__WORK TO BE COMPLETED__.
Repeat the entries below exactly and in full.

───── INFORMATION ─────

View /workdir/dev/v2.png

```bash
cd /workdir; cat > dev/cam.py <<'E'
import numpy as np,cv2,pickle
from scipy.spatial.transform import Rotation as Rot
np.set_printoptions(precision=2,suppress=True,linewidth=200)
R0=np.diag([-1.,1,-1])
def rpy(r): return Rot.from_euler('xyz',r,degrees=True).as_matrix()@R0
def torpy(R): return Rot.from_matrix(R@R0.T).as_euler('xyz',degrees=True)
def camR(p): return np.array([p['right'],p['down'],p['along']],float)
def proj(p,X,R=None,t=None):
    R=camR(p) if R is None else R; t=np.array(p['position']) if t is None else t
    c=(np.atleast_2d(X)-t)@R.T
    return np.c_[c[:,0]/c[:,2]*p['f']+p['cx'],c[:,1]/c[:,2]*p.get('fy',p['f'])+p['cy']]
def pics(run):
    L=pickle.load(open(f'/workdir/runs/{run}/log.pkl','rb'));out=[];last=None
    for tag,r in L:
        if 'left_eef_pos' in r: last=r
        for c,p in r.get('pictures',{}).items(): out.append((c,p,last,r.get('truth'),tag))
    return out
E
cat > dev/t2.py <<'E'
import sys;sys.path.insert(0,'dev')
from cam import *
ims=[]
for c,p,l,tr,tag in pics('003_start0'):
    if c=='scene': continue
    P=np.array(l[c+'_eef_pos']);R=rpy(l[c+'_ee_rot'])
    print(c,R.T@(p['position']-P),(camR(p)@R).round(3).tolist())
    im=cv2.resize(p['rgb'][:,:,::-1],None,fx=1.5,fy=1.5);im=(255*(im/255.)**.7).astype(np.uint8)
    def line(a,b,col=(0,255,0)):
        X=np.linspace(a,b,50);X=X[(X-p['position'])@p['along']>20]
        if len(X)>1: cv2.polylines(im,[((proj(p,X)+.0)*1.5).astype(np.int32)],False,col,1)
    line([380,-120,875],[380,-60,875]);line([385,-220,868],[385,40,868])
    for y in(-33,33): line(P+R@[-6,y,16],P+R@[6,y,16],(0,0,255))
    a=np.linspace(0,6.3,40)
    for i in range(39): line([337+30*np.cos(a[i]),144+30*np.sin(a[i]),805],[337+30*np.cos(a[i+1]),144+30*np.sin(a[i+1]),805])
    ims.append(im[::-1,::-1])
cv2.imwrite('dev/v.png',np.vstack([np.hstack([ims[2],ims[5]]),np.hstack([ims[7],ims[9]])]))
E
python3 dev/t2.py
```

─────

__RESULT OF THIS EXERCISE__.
View /workdir/dev/v2.png

```bash
cd /workdir; cat > dev/cam.py <<'E'
import numpy as np,cv2,pickle
from scipy.spatial.transform import Rotation as Rot
np.set_printoptions(precision=2,suppress=True,linewidth=200)
R0=np.diag([-1.,1,-1])
def rpy(r): return Rot.from_euler('xyz',r,degrees=True).as_matrix()@R0
def torpy(R): return Rot.from_matrix(R@R0.T).as_euler('xyz',degrees=True)
def camR(p): return np.array([p['right'],p['down'],p['along']],float)
def proj(p,X,R=None,t=None):
    R=camR(p) if R is None else R; t=np.array(p['position']) if t is None else t
    c=(np.atleast_2d(X)-t)@R.T
    return np.c_[c[:,0]/c[:,2]*p['f']+p['cx'],c[:,1]/c[:,2]*p.get('fy',p['f'])+p['cy']]
def pics(run):
    L=pickle.load(open(f'/workdir/runs/{run}/log.pkl','rb'));out=[];last=None
    for tag,r in L:
        if 'left_eef_pos' in r: last=r
        for c,p in r.get('pictures',{}).items(): out.append((c,p,last,r.get('truth'),tag))
    return out
E
cat > dev/t2.py <<'E'
import sys;sys.path.insert(0,'dev')
from cam import *
ims=[]
for c,p,l,tr,tag in pics('003_start0'):
    if c=='scene': continue
    P=np.array(l[c+'_eef_pos']);R=rpy(l[c+'_ee_rot'])
    print(c,R.T@(p['position']-P),(camR(p)@R).round(3).tolist())
    im=cv2.resize(p['rgb'][:,:,::-1],None,fx=1.5,fy=1.5);im=(255*(im/255.)**.7).astype(np.uint8)
    def line(a,b,col=(0,255,0)):
        X=np.linspace(a,b,50);X=X[(X-p['position'])@p['along']>20]
        if len(X)>1: cv2.polylines(im,[((proj(p,X)+.0)*1.5).astype(np.int32)],False,col,1)
    line([380,-120,875],[380,-60,875]);line([385,-220,868],[385,40,868])
    for y in(-33,33): line(P+R@[-6,y,16],P+R@[6,y,16],(0,0,255))
    a=np.linspace(0,6.3,40)
    for i in range(39): line([337+30*np.cos(a[i]),144+30*np.sin(a[i]),805],[337+30*np.cos(a[i+1]),144+30*np.sin(a[i+1]),805])
    ims.append(im[::-1,::-1])
cv2.imwrite('dev/v.png',np.vstack([np.hstack([ims[2],ims[5]]),np.hstack([ims[7],ims[9]])]))
E
python3 dev/t2.py
```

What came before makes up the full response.